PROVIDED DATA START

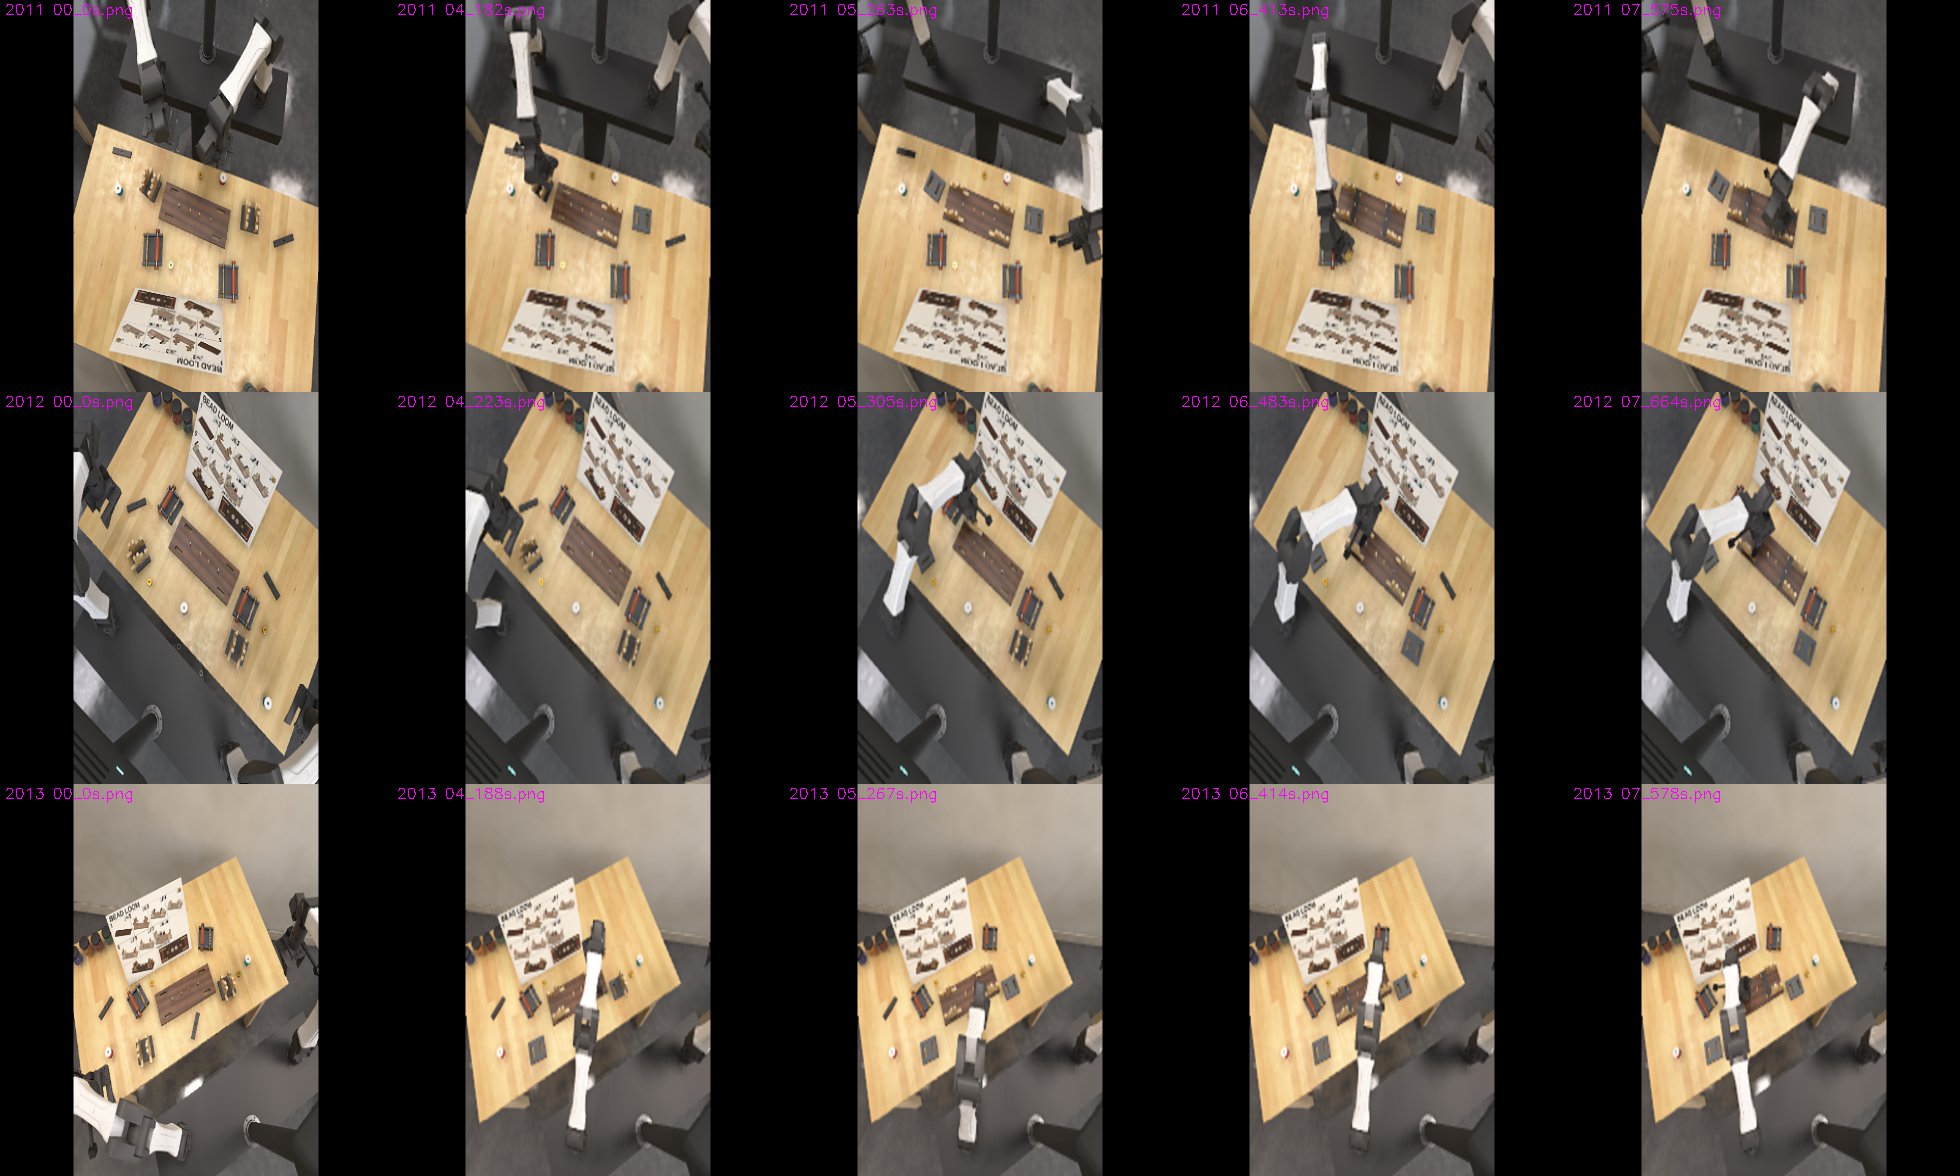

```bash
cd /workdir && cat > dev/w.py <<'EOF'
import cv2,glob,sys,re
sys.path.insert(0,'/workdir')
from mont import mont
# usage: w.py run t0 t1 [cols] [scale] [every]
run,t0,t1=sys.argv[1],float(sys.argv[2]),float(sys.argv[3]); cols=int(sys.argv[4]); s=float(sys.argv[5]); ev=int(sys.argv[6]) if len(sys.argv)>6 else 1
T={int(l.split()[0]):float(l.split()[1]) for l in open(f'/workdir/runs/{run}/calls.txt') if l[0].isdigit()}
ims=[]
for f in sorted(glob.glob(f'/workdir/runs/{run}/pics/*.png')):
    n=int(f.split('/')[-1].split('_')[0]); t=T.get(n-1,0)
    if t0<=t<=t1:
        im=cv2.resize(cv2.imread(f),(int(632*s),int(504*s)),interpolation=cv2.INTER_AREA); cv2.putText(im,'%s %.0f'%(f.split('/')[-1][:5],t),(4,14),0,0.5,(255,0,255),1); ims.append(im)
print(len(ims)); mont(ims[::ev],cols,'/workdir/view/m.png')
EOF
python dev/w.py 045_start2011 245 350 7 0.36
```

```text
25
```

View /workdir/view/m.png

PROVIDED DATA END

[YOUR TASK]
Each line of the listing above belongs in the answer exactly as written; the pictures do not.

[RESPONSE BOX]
```bash
cd /workdir && cat > dev/w.py <<'EOF'
import cv2,glob,sys,re
sys.path.insert(0,'/workdir')
from mont import mont
# usage: w.py run t0 t1 [cols] [scale] [every]
run,t0,t1=sys.argv[1],float(sys.argv[2]),float(sys.argv[3]); cols=int(sys.argv[4]); s=float(sys.argv[5]); ev=int(sys.argv[6]) if len(sys.argv)>6 else 1
T={int(l.split()[0]):float(l.split()[1]) for l in open(f'/workdir/runs/{run}/calls.txt') if l[0].isdigit()}
ims=[]
for f in sorted(glob.glob(f'/workdir/runs/{run}/pics/*.png')):
    n=int(f.split('/')[-1].split('_')[0]); t=T.get(n-1,0)
    if t0<=t<=t1:
        im=cv2.resize(cv2.imread(f),(int(632*s),int(504*s)),interpolation=cv2.INTER_AREA); cv2.putText(im,'%s %.0f'%(f.split('/')[-1][:5],t),(4,14),0,0.5,(255,0,255),1); ims.append(im)
print(len(ims)); mont(ims[::ev],cols,'/workdir/view/m.png')
EOF
python dev/w.py 045_start2011 245 350 7 0.36
```

```text
25
```

View /workdir/view/m.png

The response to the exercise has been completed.